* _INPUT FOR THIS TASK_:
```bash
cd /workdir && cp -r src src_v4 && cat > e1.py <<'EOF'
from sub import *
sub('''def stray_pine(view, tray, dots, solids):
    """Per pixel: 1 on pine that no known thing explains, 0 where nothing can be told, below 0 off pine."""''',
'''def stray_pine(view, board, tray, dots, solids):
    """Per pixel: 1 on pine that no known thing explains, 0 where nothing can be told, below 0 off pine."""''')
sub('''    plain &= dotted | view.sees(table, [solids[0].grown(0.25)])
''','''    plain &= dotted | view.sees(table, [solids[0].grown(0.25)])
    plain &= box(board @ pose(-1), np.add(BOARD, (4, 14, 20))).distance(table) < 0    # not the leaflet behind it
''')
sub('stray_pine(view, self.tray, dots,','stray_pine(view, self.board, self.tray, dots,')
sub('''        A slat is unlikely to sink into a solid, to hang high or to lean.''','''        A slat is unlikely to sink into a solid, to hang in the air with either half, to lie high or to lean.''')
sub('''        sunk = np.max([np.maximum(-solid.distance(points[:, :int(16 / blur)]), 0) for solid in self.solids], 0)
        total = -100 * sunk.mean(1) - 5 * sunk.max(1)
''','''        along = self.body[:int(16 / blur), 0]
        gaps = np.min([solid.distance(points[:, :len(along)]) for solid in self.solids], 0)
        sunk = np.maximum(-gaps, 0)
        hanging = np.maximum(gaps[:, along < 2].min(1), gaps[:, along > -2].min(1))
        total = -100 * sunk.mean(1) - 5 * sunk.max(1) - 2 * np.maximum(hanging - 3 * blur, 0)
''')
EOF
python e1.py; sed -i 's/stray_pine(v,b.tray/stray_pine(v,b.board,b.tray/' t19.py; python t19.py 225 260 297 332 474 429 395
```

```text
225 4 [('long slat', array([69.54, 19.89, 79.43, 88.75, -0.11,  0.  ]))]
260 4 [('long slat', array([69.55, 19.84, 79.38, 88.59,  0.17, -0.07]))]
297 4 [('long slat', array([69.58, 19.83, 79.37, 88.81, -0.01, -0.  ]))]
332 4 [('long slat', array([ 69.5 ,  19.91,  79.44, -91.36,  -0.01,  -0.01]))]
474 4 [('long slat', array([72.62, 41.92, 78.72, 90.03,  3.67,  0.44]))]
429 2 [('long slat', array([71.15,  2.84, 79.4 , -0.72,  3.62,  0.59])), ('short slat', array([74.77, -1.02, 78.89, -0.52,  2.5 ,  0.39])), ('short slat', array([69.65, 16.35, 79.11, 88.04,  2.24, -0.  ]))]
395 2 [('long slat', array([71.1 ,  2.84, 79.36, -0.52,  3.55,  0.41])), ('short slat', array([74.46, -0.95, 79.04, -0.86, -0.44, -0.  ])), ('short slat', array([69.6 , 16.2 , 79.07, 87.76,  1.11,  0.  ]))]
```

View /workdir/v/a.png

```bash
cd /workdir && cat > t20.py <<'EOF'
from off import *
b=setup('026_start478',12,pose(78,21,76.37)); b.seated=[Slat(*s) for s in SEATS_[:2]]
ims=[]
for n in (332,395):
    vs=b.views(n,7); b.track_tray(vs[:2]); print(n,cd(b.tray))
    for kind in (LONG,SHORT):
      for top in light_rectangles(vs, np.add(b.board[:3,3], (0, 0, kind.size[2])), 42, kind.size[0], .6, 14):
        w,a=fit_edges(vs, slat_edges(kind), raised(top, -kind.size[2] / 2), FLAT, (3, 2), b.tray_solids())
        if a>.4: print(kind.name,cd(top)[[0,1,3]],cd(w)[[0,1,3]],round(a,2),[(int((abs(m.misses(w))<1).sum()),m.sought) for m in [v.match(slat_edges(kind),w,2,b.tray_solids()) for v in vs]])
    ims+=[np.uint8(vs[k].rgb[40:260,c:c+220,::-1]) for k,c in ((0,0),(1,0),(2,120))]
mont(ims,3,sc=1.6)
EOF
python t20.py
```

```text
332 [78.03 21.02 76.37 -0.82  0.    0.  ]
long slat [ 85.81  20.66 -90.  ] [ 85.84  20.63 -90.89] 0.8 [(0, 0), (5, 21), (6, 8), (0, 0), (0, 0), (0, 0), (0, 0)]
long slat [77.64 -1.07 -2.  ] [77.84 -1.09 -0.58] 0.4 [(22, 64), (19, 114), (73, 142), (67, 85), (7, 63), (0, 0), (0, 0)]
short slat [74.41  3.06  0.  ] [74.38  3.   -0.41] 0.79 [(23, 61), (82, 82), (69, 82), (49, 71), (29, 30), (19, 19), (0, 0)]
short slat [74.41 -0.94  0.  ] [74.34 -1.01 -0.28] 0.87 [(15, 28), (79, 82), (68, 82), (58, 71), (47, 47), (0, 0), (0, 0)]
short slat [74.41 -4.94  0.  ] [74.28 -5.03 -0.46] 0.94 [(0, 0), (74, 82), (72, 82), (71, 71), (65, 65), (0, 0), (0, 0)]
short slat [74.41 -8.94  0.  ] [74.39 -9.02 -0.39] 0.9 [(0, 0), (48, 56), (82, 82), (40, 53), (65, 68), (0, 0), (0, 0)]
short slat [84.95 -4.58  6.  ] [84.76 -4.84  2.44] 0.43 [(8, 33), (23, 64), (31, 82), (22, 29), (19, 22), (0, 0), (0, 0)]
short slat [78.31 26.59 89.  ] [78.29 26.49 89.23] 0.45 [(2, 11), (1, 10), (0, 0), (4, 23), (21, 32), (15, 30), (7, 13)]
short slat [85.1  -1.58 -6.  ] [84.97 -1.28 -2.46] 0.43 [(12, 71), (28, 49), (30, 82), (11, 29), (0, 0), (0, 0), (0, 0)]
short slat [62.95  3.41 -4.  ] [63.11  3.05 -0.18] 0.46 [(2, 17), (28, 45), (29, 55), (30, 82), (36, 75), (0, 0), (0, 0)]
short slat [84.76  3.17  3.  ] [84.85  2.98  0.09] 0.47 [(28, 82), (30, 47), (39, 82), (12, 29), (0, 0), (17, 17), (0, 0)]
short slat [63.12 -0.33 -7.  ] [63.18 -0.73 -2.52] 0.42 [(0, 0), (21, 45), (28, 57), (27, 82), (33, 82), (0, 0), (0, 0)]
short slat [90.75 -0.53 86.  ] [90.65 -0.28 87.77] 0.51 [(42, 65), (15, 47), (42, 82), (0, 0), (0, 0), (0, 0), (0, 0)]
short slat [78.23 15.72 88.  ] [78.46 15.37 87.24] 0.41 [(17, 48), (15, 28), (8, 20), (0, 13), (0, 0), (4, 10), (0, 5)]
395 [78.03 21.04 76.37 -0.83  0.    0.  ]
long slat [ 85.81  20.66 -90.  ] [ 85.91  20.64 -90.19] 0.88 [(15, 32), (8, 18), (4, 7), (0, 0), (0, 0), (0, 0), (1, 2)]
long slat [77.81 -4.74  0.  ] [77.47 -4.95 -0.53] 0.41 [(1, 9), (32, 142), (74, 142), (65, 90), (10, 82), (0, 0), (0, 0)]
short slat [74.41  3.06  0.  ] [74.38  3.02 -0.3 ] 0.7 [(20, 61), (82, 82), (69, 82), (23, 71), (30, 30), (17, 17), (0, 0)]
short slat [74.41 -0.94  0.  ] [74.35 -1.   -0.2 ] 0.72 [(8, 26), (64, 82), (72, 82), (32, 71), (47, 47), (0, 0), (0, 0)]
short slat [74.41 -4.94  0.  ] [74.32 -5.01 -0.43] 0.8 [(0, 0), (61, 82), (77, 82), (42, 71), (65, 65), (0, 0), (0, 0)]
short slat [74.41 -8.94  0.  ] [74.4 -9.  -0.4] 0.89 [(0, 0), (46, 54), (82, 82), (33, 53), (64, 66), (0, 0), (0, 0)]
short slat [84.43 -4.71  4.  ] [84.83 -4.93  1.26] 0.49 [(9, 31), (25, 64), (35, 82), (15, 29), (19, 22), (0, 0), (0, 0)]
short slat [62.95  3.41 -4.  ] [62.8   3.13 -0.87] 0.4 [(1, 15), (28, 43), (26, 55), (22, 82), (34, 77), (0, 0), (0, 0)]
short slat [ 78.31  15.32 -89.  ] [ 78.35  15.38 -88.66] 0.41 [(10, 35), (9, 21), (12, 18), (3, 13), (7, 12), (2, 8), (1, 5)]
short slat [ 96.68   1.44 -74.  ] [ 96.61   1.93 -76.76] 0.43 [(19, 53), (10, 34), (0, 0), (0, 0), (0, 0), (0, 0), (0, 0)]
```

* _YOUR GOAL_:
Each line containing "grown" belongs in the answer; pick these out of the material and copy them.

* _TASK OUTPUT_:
sub('''    plain &= dotted | view.sees(table, [solids[0].grown(0.25)])
''','''    plain &= dotted | view.sees(table, [solids[0].grown(0.25)])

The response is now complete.